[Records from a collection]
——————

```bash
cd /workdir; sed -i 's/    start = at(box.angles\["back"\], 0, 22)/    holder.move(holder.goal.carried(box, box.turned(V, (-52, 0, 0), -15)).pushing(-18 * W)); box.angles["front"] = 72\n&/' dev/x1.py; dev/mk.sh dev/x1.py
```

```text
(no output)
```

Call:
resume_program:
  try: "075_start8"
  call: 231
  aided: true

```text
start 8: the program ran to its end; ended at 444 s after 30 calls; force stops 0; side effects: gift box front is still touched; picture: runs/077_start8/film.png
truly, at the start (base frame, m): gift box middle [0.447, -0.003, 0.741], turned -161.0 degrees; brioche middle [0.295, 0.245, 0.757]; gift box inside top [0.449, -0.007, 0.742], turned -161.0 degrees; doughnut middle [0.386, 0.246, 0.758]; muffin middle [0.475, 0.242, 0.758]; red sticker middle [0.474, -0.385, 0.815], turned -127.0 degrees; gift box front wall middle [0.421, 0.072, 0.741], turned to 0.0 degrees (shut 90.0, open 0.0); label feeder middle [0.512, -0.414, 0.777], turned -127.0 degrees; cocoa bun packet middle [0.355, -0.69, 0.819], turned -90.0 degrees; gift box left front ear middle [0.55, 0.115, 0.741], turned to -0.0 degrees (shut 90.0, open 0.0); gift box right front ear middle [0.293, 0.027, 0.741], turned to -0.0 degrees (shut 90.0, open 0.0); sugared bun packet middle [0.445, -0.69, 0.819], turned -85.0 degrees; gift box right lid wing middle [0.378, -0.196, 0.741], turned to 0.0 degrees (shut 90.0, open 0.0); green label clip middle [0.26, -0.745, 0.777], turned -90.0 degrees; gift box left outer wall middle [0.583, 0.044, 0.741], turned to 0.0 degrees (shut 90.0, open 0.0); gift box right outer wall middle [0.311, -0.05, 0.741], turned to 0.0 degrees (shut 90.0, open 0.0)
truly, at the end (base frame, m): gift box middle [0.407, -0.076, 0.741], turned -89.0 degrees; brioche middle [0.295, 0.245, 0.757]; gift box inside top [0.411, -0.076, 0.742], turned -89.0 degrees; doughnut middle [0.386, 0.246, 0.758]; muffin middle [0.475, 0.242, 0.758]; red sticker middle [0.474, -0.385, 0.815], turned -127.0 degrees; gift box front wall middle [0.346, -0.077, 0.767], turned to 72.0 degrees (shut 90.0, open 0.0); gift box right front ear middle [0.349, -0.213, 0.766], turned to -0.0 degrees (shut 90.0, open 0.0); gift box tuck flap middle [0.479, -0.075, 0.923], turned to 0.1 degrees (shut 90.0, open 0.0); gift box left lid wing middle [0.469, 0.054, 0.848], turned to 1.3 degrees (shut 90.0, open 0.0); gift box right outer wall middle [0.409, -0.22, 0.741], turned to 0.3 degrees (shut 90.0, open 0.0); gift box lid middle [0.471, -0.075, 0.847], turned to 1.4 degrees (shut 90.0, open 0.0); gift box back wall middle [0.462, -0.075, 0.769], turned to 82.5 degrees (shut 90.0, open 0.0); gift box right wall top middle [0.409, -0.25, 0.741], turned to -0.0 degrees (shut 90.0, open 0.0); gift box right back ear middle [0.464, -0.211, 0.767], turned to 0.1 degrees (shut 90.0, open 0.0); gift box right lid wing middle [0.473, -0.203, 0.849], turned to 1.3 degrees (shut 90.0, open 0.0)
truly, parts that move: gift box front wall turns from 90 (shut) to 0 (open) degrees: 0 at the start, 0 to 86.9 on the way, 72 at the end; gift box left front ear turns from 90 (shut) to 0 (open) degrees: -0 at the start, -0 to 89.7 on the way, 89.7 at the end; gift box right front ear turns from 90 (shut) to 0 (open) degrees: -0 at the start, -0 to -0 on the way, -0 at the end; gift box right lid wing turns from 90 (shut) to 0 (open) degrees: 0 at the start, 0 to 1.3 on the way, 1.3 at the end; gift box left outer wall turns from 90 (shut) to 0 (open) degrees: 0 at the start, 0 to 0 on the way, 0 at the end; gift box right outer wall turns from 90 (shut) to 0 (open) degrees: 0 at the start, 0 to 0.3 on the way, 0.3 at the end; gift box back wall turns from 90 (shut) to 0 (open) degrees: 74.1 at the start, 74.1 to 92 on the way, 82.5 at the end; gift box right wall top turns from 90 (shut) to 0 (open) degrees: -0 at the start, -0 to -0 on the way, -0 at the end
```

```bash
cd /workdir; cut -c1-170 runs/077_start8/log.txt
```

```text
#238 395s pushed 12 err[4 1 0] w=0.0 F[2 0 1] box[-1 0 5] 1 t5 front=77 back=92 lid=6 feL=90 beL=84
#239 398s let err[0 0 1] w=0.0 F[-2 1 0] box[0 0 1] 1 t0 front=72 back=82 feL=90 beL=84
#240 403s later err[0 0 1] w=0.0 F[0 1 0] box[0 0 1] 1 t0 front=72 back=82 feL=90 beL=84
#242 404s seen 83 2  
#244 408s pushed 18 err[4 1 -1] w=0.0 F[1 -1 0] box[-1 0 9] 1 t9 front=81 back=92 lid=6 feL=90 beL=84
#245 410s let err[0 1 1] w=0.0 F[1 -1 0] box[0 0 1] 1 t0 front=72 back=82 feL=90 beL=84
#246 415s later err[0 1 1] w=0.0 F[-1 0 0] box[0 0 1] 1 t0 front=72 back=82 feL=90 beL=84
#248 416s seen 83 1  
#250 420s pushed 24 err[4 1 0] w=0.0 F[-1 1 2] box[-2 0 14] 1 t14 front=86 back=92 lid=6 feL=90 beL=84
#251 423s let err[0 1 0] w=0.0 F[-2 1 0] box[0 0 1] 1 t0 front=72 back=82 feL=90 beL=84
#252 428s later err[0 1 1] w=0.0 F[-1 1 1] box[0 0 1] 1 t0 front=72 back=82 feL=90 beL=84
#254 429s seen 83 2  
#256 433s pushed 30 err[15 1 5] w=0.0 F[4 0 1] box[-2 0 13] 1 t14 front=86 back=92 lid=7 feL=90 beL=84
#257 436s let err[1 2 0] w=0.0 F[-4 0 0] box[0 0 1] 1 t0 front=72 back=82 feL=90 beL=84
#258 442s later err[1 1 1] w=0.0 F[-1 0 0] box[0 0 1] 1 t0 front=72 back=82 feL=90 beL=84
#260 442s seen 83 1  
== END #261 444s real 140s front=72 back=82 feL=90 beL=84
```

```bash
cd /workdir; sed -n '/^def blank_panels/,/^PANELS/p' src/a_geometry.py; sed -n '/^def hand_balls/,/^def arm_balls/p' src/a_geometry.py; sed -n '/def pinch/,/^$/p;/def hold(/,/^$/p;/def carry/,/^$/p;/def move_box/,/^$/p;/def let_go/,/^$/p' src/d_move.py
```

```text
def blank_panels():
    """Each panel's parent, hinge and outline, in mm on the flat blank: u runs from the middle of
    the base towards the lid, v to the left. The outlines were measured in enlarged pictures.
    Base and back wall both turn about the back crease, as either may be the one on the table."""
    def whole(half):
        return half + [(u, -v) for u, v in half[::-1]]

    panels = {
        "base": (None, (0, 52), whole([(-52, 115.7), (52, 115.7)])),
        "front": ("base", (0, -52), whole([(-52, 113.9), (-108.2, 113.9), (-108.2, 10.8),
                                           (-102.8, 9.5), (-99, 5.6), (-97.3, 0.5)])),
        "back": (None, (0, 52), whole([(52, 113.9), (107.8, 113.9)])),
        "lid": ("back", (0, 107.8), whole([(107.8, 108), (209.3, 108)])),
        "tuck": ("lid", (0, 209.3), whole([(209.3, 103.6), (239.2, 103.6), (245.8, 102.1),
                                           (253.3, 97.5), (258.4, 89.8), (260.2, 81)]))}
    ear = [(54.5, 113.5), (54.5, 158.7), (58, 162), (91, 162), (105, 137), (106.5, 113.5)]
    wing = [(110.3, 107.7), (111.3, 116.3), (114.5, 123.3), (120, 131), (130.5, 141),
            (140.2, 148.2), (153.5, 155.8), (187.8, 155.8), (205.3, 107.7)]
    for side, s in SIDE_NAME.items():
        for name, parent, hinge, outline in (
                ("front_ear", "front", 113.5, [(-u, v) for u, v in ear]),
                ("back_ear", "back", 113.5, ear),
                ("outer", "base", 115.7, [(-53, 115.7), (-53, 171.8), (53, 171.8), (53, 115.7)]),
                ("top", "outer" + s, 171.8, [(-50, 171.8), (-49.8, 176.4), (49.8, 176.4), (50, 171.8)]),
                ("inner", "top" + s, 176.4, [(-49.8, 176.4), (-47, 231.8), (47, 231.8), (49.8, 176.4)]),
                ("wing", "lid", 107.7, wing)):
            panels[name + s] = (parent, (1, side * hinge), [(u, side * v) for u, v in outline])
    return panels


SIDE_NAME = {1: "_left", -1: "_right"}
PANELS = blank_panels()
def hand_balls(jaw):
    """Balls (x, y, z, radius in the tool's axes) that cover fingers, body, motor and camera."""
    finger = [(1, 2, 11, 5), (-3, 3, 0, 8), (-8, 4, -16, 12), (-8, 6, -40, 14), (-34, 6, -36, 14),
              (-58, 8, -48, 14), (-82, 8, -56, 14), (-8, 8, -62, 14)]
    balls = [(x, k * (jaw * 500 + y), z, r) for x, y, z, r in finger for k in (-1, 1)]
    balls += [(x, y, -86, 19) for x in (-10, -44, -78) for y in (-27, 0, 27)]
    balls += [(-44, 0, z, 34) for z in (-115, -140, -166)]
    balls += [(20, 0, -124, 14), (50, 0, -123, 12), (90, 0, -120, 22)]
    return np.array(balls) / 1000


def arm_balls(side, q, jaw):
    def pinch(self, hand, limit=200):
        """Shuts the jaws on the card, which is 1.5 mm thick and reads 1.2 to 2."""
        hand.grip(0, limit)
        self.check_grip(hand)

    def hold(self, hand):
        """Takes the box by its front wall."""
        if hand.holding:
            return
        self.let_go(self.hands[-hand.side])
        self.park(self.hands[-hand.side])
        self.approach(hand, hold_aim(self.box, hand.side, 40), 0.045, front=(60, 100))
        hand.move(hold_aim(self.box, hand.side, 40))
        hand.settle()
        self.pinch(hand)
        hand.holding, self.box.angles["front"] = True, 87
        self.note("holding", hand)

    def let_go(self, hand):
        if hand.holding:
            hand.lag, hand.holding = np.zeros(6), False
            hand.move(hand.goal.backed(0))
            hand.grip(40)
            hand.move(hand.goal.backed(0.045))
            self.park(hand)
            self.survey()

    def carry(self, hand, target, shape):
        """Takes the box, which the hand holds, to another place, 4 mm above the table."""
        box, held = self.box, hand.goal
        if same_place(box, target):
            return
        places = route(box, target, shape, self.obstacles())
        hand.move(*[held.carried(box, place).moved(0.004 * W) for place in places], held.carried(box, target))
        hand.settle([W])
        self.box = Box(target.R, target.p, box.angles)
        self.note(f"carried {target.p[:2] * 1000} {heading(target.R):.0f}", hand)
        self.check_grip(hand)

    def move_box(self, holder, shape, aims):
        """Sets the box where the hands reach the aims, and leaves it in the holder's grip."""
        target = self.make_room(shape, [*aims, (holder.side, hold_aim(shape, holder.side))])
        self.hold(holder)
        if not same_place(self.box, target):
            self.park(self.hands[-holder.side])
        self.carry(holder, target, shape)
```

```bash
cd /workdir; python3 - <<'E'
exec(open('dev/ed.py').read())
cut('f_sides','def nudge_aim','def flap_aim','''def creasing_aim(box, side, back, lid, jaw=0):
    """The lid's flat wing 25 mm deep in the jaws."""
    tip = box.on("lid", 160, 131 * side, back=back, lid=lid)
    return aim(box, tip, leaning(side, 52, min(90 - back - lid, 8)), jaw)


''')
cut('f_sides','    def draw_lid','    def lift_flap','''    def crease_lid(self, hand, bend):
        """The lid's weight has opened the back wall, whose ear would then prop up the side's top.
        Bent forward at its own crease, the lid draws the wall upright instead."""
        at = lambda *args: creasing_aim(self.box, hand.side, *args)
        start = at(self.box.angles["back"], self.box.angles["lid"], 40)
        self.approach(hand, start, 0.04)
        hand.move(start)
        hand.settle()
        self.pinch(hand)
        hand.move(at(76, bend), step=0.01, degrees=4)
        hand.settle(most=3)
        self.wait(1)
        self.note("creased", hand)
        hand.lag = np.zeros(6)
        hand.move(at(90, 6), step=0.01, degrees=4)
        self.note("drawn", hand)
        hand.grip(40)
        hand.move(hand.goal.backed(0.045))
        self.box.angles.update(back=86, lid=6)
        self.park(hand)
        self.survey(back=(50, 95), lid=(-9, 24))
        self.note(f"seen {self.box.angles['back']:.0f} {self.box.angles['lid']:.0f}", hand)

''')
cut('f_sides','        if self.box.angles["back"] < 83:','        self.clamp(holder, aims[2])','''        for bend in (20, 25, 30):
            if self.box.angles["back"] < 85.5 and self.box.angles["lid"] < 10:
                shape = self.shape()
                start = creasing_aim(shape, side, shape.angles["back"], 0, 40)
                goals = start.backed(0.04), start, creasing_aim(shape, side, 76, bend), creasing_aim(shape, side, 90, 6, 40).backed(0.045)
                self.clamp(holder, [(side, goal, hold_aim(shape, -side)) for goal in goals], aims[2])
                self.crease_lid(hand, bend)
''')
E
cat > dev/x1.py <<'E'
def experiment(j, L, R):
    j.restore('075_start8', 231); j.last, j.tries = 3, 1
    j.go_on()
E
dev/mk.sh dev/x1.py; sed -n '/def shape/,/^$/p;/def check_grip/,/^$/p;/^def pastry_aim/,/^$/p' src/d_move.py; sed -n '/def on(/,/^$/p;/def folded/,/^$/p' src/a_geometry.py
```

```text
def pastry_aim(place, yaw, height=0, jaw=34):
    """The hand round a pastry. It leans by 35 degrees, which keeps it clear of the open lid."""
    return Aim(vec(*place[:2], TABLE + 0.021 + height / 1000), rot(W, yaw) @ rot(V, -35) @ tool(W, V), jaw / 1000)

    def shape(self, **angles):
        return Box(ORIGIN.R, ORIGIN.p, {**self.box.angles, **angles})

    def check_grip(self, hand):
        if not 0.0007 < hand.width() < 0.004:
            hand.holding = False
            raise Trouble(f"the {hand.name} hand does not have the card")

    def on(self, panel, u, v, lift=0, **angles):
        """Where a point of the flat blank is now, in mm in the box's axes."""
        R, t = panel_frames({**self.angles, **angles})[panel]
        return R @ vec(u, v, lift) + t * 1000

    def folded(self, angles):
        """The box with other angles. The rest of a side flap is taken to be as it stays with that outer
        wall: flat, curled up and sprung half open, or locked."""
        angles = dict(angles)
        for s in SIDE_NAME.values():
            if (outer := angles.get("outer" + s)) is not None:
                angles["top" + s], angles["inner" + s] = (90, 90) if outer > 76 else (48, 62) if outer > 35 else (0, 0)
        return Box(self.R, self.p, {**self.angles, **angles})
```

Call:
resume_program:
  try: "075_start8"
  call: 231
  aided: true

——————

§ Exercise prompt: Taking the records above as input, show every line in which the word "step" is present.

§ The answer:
        hand.move(at(76, bend), step=0.01, degrees=4)
        hand.move(at(90, 6), step=0.01, degrees=4)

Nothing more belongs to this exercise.